Venere in pelliccia, di Roman Polansky












Non ci andate. O meglio, fate come vi pare.
Da ieri sera mi interrogo sulla potenza del marketing. Ci casco sempre. Quasi che l’equazione: frequenza degli spot sottenda conseguente qualità. Non è cosi. O se lo è, lo è raramente.

Adesso datemi dell’incolto, di quello che non ne capisce niente, di uno che al cinema ci va per caso.
Va bene tutto, me le prendo tutte. Ma qualcuno mi dica, argomentando se può, perché mai registi alla frutta (in genere in la con gli anni) decidano di effettuare un’operazione che quasi mai riesce bene: trasporre una pièce nata , e pensata per il teatro in un film.

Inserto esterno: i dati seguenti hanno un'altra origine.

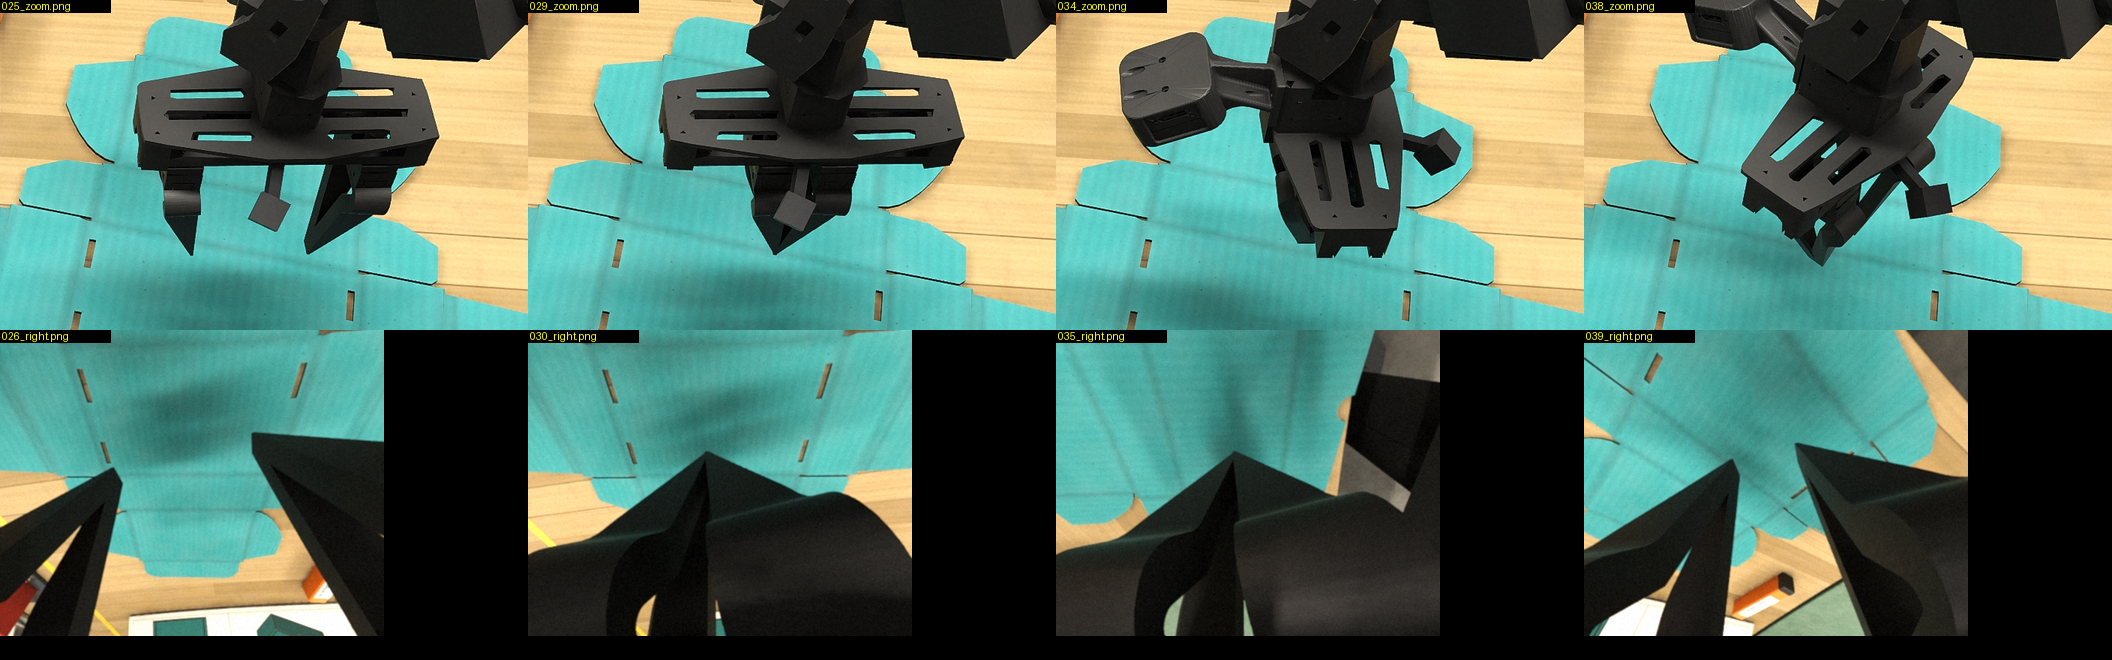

La cosa migliore (e impareggiabile ad oggi, per me) è stata The big Kahuna  di John Swanbeck , tratto da una commedia teatrale di Roger Rueff, che ne ha curato anche la sceneggiatura. In questo caso, Polansky trae da uno spettacolo di Broadway di tal David Ives, larvato omaggio a Sacher Masoch,”teorico” del masochismo.

Cosa fa la differenza?
Anche in Venere tutto il film si svolge in un unico ambiente (un teatro vuoto). Pochi gli attori (in The big kahuna, le performance stratosferiche di Danny DeVito  e, Kevin Spacey) in questo una  Emmanuelle Seigner molto brava e bella e un pressochè sconosciuto Mathieu Amalric (ma terribilmente somigliante al regista da giovane).

Allora cos’è che non va?
E’ una pizza: dialoghi nei quali si consuma una catarsi per un’ora e mezza, i protagonisti recitano a loro volta le prove di un copione (eppure l’argomento sarebbe anche hot, per saziare quel 3% di vojeurismo che consente al gossip di fatturare cifre importanti).

Non va. Non basta. Polansky è stato capace di meglio (un mio amico: “Il pianista? Lo rivedrei ogni giorno” -invero ne all’attivo anche altri non meno belli). Eppure il bisogno di fare cassa a volte ti fa scivolare su operazioni impervie, ma che contano, qui il colpevole “comparaggio” della critica militante, sulla cassa di risonanza che gli viene dal nome (e da non proprio trasparenti vicende personali).

Se vi piace il teatro, andateci. Al teatro.
Non svilite cosi un’arte (cinematografica) nata per altre cose.

Alternativa: tornare a casa e vedere Arbore fino quasi alle due di mattina, per riprendersi dalla legnata.